Она повернулась, чтобы уйти.
— Подожди, — прошептал он. — Я сорвал этот цветок для того, чтобы воткнуть тебе в волосы. Ты знаешь, чего я хочу. — Он поднес цветок к носу и вдохнул его аромат. Чейенн замерла. — Иди сюда. — Она продолжала стоять, колеблясь. — Ну пожалуйста, — повторил он.
Это «пожалуйста» одиноко повисло в тишине. Но никакой поток слов не мог бы быть выразительнее его молчания.
И вдруг она вновь ощутила себя нетерпеливой девочкой на обвеваемом зимними ветрами острове, под натиском которых пригибались золотистые травы. Девочкой, которую он полюбил всей душой.
Его горящий взор притягивал к себе. Чейенн почувствовала такое же сильное влечение к нему, как тогда, на острове, когда он поднял доску, а она страстно желала, чтобы он разбил стекло и любил ее сильно и долго.
А как тогда распустились цветы на дюнах! Зима вдруг уступила место лету.
С сильно бьющимся сердцем Чейенн развязала золотистый шнурок халата. Лицо ее горело, глаза сияли, будто освещенные каким-то внутренним огнем. Она вынула заколки из волос, и поток благоухающих золотистых прядей стек по ее плечам. Халат упал наземь, обнажив голые ноги. В абсолютной тишине Каттер пожирал жадными глазами пышные формы ее тела.
Два дня и две ночи они оба жили в предельном напряжении. Все их мысли и поступки были направлены лишь на то, как защитить их ребенка. Он проявил к ней бесконечную доброту и терпение. И дал недвусмысленно понять, что желает ее.
Теперь она должна выполнить свое обещание.
— Иди сюда, — снова прошептал он охрипшим голосом.
Она приблизилась к кровати и присела на краешек.
Какое-то время они продолжали так сидеть — двое в мире абсолютной тишины. Затем он протянул ей цветок, который она нерешительно воткнула себе в волосы. Они продолжали молчать. Наконец она дотронулась кончиком пальца до его губ и дрожащей рукой провела по его носу.
Одного этого прикосновения было достаточно, чтобы она вновь ощутила магическую связь между ними.

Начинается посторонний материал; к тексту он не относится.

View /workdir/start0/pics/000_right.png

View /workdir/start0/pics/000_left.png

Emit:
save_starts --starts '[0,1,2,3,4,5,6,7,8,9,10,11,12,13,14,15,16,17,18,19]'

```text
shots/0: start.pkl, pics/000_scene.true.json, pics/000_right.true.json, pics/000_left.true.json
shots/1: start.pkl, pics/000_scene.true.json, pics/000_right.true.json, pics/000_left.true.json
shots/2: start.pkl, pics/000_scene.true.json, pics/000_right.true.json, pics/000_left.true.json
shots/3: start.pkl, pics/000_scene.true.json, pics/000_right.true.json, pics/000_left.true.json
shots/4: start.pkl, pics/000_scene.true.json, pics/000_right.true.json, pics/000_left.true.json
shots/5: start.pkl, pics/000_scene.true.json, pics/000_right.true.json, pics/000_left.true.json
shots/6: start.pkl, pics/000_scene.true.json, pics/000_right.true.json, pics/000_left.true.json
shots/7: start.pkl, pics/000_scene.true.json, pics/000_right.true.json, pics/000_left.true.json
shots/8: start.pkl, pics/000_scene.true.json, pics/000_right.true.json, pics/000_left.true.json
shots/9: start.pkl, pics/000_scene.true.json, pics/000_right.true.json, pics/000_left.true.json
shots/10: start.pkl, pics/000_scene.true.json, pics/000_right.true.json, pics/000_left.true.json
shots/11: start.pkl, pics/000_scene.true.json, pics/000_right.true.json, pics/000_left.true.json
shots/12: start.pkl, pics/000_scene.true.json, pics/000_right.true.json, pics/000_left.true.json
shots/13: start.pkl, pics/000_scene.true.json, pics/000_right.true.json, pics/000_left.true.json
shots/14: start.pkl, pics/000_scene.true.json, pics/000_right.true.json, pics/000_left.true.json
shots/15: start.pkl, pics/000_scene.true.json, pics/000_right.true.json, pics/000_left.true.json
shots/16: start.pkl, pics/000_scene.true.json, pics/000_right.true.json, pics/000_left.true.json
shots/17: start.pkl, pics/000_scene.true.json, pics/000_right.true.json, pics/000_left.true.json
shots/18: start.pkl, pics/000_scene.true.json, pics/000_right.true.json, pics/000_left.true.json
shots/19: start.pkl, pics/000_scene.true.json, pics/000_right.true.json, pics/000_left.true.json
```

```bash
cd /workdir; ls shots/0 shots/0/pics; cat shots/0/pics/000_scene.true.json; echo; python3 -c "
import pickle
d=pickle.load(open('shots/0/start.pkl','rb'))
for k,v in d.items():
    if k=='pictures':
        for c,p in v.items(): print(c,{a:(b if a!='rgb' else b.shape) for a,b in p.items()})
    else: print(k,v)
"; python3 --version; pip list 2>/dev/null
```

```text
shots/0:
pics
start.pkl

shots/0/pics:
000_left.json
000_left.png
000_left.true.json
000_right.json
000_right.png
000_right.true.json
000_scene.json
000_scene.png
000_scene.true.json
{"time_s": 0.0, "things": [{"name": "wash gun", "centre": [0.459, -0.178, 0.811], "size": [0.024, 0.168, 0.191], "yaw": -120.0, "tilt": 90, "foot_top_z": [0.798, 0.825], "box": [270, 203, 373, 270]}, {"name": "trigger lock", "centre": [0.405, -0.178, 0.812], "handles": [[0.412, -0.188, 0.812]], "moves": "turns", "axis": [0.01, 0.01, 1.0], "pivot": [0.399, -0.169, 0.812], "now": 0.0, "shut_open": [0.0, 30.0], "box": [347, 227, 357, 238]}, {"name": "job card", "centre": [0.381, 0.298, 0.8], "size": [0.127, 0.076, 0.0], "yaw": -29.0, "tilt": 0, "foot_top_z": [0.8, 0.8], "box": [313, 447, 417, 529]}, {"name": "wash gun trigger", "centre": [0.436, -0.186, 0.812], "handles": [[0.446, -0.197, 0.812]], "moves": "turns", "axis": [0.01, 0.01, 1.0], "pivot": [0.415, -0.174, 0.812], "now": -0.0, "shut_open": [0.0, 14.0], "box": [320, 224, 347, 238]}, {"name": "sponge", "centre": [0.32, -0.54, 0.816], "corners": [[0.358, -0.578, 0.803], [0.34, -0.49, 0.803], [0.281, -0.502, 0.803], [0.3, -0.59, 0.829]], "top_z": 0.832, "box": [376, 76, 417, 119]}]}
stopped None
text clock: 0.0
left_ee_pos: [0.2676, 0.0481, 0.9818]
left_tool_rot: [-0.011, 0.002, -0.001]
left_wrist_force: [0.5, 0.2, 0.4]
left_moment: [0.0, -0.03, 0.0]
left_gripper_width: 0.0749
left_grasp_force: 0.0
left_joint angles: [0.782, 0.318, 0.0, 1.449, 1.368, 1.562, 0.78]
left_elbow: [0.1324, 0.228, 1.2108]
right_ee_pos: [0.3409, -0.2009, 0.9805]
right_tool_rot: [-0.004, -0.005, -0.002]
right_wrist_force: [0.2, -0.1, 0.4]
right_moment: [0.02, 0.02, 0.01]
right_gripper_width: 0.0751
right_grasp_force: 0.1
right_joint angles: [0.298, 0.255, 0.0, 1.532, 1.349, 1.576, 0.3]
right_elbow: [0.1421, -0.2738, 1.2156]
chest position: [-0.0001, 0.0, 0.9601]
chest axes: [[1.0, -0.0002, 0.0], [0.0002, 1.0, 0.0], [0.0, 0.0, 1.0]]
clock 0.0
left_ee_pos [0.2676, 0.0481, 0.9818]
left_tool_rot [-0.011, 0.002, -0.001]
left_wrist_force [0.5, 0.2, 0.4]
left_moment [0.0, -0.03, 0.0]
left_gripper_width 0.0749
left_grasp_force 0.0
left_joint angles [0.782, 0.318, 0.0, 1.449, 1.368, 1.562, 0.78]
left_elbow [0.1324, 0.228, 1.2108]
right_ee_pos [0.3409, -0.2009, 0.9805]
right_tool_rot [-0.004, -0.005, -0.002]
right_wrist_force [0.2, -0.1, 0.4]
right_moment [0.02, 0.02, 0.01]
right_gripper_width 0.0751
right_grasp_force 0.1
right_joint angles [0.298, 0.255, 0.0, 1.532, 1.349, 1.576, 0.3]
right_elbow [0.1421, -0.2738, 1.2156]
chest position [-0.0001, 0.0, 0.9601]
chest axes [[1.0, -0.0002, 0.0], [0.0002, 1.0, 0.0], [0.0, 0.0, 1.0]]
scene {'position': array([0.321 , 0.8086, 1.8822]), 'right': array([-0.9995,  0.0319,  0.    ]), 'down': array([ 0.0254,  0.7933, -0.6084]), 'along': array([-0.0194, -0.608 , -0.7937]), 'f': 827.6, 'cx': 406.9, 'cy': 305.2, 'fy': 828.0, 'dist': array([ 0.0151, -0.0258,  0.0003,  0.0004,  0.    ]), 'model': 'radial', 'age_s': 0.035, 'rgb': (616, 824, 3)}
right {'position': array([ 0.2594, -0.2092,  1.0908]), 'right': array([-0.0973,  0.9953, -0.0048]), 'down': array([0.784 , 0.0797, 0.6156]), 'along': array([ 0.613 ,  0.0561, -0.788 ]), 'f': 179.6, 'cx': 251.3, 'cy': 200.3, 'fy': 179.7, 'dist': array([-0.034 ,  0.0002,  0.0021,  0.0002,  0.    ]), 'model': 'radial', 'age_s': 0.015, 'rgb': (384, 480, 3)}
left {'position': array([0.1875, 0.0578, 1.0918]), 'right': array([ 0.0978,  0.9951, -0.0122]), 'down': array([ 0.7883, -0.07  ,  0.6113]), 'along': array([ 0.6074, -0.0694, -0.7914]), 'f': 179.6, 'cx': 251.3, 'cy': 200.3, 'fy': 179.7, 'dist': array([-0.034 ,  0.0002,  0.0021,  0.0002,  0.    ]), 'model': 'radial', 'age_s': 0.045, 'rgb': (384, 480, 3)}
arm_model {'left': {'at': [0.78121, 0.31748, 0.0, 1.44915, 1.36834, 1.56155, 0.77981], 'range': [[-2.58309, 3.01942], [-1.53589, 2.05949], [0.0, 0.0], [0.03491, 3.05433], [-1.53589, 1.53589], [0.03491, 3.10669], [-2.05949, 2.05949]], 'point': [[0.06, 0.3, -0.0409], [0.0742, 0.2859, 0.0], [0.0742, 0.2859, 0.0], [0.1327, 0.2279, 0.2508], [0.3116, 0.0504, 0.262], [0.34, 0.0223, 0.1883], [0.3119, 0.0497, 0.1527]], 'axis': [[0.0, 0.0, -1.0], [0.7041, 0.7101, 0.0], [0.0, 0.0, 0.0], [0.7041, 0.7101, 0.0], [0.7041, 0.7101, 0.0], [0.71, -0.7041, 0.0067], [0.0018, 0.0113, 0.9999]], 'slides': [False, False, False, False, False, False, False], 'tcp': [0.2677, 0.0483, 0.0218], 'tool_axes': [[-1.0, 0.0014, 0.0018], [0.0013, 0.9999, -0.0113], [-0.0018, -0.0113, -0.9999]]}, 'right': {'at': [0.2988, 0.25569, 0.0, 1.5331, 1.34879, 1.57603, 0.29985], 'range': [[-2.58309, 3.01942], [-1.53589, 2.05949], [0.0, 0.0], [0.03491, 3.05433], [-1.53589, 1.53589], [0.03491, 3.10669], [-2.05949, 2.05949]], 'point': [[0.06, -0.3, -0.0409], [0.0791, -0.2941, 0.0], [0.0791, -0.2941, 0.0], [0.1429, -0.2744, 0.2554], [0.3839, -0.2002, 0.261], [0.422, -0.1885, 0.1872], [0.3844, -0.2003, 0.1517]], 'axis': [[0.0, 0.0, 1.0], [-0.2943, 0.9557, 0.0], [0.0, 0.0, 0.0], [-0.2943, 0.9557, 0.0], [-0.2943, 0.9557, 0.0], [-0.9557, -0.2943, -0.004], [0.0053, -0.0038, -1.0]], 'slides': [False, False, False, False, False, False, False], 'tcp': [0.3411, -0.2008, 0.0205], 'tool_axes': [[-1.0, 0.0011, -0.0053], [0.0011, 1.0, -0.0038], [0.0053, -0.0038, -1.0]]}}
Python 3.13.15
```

Глубоко вздохнув и закрыв глаза, Чейенн, как слепая, водила пальцами по лицу Каттера.
Вот его твердая щека, вот шелковые волосы! Как она по нему тосковала! Целых долгих семь лет!
— Ты нашел Джереми! Ты вернул моего сына домой!
— Нашего сына! — вздохнул Каттер.
— Да.
— Повтори!
— Нашего сына!
— Разве это было так трудно? — улыбнулся он.
— Благодаря тебе мы в безопасности! — При этих словах она ощутила, как он весь напрягся.
— Мы добились этого вместе.
Кожа у него была теплая и гладкая, черные волосы на ощупь напоминали шелк. Прекратить его гладить ей не под силу.
— Ну, будет, — выдохнул он напряженно, ловя ее кисть. Он поднял покрывало, и она ничуть не удивилась, увидев, что он совершенно раздет. Он притянул ее к себе, обнял руками и ногами и прижал к сильному мускулистому телу, ожидая, когда их желание станет невыносимым.
У Чейенн никогда не было другого любовника. И как она ревновала Каттера! Но он никогда этого не узнает!